Minor Acute Zorg
Module 1: Airway
HC 1 – ABCDE en Airway
De student kent de ABCDE-methodiek en weet hoe deze gebruikt wordt bij de opvang van de vitaal
bedreigde patiënt.
Airway (O2 in longen/CO2 uit de longen), Breathing (O2 naar bloed/CO2 uit bloed), Circulation (O2
transporteren naar weefsels), Disability (aansturing lichaamsprocessen/brein), Exposure
ABCDE = een systematische 1e beoordeling èn behandeling van vitaal bedreigde zorgvragers. Het
zorgt voor structuur in acute situaties, terugdringen mortaliteit en morbiditeit (‘Treat first what kills
first’), uniformiteit.
Opvang vitaal bedreigde patiënt:
1. Primary assessment (survey) – eerste beoordeling volgens ABCDE en levensreddende handelingen
2. Re-assesment – nog een keer ABCDE, kijken of alles stabiel is
3. Secondary assessment (survey) – Top tot teen beoordeling, aanvullende onderzoeken
De student weet hoe de luchtweg beoordeeld wordt.
Kijk/luister/voel:
- Bewustzijn
- Beweging borst en buik
- Geluiden (bij in- en uitademing) -> snurken, heesheid, gorgelen, stridor (piepen – hoge
luchtweg, niet zoals bij astma). Een normale ademhaling maakt geen geluid. Let op: volledige
obstructie kan ook een niet-hoorbare ademhaling geven.
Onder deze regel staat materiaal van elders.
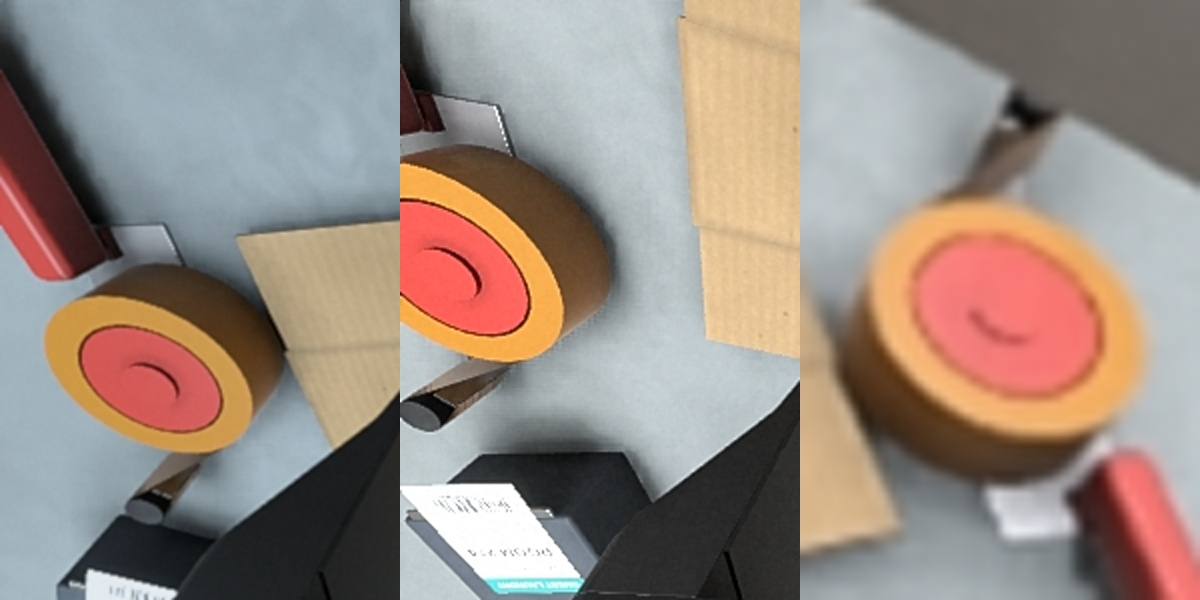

- Luchtstroom door mond/neus
- Inspectie mond/keel/hals
De student begrijpt vanuit de anatomie en (patho-)fysiologie welke problemen een bedreiging
voor de luchtweg zijn.
Mogelijke problemen:
Primaire obstructie:
- Corpus alienum: gebitsdelen, voedsel
- Bloed, slijm, braaksel
- Zwelling (verbranding, ontsteking, allergie)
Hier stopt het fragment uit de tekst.